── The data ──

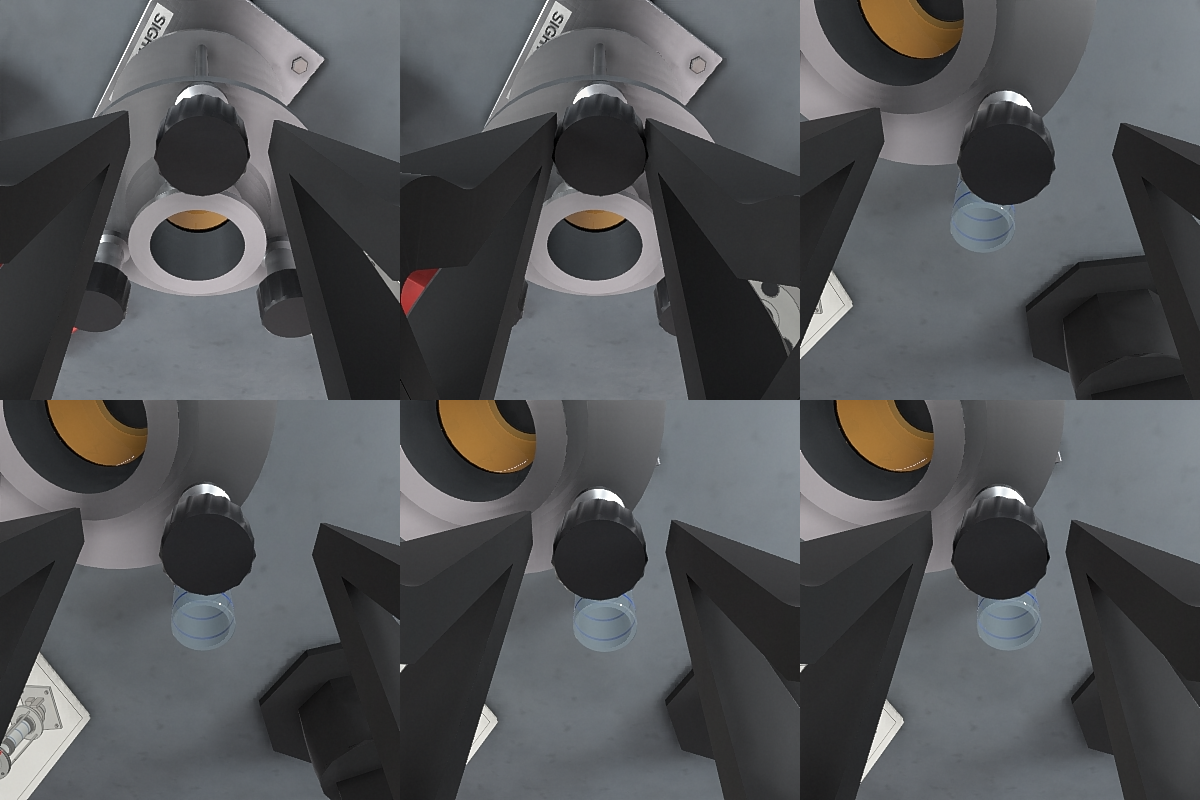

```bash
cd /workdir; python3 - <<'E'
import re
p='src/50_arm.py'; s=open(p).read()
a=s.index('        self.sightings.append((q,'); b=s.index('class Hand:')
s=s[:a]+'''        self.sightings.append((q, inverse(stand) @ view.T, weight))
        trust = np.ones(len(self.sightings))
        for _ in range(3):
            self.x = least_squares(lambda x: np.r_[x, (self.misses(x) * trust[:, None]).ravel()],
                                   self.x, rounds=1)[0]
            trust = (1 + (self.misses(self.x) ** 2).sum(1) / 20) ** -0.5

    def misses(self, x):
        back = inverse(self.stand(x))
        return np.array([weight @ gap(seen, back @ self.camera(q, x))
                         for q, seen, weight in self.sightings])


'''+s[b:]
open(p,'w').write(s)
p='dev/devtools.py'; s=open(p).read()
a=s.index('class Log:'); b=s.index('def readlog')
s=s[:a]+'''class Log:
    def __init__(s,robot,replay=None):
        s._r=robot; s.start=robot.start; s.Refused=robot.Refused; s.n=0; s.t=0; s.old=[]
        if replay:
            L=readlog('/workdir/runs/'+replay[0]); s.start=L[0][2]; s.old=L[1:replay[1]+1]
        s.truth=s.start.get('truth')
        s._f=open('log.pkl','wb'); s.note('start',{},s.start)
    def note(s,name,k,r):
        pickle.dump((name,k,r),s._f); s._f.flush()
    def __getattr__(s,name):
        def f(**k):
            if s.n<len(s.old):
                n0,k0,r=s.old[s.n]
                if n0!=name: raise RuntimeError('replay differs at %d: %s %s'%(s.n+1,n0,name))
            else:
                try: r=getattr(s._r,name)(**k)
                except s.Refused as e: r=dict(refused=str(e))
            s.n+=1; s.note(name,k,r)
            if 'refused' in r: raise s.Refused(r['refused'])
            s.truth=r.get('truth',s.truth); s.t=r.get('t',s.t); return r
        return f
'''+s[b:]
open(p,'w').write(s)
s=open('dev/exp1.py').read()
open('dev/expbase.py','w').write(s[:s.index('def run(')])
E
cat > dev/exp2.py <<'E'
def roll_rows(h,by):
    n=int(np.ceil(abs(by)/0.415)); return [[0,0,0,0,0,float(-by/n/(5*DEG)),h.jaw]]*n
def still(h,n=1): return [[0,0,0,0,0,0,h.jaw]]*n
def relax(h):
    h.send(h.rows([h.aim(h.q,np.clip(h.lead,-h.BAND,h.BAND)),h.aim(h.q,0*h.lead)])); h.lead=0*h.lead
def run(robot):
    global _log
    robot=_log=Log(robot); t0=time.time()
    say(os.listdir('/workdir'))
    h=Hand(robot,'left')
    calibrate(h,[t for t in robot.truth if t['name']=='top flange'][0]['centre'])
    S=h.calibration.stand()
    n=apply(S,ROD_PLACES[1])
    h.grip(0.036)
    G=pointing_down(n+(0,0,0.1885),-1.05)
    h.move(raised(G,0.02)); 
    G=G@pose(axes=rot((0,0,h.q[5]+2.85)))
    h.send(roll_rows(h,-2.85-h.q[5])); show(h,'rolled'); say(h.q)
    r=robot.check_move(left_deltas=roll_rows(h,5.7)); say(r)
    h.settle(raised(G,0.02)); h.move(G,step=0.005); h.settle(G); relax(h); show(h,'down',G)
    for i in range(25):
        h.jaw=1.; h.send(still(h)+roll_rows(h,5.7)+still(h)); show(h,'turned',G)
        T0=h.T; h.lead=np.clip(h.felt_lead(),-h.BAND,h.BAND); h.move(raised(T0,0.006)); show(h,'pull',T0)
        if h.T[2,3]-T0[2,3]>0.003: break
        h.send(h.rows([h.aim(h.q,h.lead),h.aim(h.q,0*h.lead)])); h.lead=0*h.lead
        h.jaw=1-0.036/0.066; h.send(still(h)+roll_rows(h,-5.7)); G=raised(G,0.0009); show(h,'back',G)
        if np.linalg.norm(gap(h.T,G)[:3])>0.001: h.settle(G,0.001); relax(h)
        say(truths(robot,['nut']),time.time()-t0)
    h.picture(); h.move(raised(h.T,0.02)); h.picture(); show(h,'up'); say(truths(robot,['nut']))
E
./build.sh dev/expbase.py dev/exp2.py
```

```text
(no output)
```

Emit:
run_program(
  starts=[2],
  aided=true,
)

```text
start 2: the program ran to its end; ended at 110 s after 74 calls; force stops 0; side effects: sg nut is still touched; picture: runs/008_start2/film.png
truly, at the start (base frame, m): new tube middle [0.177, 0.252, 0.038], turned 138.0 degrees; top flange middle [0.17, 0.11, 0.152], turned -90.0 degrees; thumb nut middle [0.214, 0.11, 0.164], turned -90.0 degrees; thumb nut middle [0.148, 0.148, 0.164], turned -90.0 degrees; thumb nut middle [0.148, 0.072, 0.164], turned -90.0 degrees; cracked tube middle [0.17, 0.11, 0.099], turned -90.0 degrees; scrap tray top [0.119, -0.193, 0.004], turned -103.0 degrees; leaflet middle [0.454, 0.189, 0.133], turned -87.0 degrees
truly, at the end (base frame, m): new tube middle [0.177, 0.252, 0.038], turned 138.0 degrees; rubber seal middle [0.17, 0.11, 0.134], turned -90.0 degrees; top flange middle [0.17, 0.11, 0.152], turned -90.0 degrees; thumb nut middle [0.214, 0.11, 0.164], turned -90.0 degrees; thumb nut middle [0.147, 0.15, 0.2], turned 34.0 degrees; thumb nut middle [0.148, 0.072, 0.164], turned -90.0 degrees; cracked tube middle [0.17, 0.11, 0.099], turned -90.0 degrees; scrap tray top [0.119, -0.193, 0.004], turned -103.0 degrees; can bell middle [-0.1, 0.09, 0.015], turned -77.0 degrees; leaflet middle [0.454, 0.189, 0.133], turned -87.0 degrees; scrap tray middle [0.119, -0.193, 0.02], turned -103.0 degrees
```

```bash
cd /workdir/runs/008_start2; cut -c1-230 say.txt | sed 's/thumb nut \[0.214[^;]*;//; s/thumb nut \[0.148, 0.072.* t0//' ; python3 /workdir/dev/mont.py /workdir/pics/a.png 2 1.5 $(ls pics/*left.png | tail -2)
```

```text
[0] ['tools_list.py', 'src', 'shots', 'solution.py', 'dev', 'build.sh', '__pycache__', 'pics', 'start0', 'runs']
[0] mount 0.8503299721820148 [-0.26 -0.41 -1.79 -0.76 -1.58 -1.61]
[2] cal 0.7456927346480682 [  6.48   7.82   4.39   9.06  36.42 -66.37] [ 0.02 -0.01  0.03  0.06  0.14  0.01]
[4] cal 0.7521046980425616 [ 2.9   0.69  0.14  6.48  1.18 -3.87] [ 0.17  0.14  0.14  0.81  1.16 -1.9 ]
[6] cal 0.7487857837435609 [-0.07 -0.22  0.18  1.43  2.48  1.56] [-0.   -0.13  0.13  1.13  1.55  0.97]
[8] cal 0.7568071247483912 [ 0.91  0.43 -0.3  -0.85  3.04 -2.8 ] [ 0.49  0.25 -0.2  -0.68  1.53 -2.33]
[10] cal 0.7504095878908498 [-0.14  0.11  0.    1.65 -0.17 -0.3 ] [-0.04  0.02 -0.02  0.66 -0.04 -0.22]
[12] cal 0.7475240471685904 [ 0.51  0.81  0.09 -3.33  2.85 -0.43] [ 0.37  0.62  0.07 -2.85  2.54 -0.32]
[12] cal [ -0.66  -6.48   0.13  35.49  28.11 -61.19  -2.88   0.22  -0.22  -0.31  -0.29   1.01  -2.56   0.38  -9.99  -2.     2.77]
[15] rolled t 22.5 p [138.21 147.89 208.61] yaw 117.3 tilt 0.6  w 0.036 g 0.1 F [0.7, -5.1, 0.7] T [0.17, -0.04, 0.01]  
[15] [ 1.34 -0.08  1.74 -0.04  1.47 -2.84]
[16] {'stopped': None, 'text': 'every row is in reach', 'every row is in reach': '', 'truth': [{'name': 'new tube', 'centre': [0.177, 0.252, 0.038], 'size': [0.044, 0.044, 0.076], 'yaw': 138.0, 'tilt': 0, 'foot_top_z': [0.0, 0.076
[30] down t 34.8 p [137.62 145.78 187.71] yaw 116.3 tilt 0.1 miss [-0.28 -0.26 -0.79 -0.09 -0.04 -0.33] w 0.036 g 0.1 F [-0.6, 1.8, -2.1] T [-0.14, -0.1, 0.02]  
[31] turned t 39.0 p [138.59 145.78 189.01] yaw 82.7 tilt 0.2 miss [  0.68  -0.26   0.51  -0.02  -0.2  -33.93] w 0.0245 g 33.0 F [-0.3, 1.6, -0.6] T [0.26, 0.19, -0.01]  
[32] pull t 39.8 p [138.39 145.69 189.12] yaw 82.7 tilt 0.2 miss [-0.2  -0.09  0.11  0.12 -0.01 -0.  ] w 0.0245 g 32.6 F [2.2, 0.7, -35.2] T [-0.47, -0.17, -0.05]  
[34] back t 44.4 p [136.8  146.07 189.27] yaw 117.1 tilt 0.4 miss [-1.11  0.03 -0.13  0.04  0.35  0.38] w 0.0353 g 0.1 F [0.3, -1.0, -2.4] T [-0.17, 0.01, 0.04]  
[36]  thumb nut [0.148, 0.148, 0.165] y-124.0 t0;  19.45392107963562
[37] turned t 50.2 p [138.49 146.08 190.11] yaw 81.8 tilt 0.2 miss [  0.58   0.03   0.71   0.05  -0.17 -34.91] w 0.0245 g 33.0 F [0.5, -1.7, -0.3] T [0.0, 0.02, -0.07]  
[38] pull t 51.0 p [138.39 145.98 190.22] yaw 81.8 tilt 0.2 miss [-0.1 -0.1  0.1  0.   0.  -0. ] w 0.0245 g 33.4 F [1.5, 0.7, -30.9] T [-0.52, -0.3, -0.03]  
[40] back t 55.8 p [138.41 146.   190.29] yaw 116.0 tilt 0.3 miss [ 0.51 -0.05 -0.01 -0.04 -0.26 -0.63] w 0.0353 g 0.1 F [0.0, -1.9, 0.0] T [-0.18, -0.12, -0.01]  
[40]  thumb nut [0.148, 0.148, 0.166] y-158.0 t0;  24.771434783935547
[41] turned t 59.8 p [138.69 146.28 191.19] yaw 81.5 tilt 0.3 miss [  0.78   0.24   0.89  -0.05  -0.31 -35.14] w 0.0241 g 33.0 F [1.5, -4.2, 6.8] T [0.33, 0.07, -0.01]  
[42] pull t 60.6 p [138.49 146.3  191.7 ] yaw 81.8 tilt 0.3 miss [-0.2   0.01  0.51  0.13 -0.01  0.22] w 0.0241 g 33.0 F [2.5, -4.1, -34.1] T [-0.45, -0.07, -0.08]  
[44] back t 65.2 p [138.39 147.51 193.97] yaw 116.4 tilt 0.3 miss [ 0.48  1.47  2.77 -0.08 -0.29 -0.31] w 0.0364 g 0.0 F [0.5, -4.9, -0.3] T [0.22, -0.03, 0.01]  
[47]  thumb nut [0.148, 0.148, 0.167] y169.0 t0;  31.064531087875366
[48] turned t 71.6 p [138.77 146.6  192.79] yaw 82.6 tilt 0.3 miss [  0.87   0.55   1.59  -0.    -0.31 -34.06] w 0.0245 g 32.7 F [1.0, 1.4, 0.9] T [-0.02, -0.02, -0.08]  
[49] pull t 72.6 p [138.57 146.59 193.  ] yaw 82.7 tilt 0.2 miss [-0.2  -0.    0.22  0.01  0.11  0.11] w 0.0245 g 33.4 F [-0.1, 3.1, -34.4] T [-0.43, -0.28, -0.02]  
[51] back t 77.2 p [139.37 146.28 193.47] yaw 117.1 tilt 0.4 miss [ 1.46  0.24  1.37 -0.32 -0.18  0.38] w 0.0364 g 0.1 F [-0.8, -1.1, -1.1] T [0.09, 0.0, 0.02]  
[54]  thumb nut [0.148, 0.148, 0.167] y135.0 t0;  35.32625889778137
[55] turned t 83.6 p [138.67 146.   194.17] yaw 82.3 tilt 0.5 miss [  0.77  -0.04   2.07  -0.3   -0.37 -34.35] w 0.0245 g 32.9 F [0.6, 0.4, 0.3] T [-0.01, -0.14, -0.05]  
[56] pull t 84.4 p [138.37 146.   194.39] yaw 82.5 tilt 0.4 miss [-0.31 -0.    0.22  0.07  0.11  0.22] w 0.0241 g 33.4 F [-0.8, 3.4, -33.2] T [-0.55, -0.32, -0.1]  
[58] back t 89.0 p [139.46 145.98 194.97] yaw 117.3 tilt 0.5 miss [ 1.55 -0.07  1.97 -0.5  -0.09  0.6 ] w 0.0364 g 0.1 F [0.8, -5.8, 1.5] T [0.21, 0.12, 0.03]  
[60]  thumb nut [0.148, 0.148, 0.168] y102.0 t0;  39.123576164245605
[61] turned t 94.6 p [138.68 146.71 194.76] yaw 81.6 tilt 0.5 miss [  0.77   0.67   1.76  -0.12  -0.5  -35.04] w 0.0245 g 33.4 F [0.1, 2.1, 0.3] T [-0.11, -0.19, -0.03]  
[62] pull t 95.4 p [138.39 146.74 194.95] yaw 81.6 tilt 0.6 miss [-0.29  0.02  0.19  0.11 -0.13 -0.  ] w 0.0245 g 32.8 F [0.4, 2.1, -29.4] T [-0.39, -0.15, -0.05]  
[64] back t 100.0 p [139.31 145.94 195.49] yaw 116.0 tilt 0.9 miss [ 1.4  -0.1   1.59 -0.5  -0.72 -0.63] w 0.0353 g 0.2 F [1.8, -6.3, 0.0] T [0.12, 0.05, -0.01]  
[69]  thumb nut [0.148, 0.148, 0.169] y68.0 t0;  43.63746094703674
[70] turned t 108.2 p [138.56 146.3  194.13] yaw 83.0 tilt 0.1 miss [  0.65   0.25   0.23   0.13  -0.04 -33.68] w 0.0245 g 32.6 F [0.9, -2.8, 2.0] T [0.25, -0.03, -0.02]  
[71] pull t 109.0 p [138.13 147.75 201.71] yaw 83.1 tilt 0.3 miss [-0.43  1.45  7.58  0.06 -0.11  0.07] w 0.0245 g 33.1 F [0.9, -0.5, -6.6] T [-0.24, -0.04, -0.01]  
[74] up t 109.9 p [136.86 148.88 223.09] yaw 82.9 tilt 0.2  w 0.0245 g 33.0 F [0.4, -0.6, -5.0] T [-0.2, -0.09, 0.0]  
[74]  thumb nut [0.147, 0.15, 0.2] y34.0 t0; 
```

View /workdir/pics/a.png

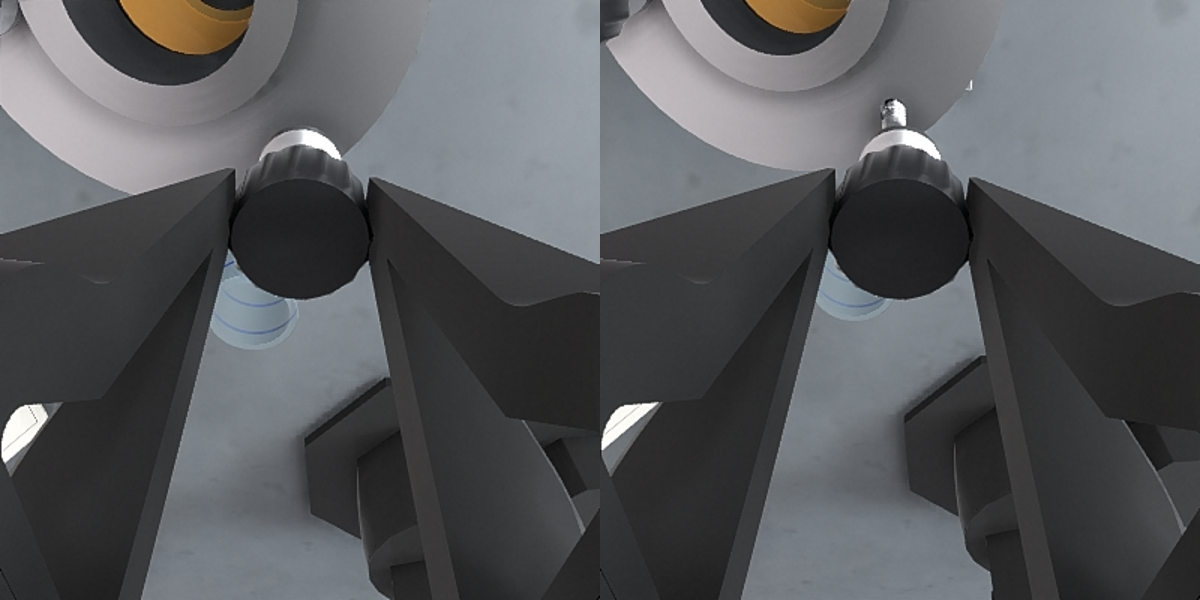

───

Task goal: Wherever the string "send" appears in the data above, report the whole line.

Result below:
    h.send(h.rows([h.aim(h.q,np.clip(h.lead,-h.BAND,h.BAND)),h.aim(h.q,0*h.lead)])); h.lead=0*h.lead
    h.send(roll_rows(h,-2.85-h.q[5])); show(h,'rolled'); say(h.q)
        h.jaw=1.; h.send(still(h)+roll_rows(h,5.7)+still(h)); show(h,'turned',G)
        h.send(h.rows([h.aim(h.q,h.lead),h.aim(h.q,0*h.lead)])); h.lead=0*h.lead
        h.jaw=1-0.036/0.066; h.send(still(h)+roll_rows(h,-5.7)); G=raised(G,0.0009); show(h,'back',G)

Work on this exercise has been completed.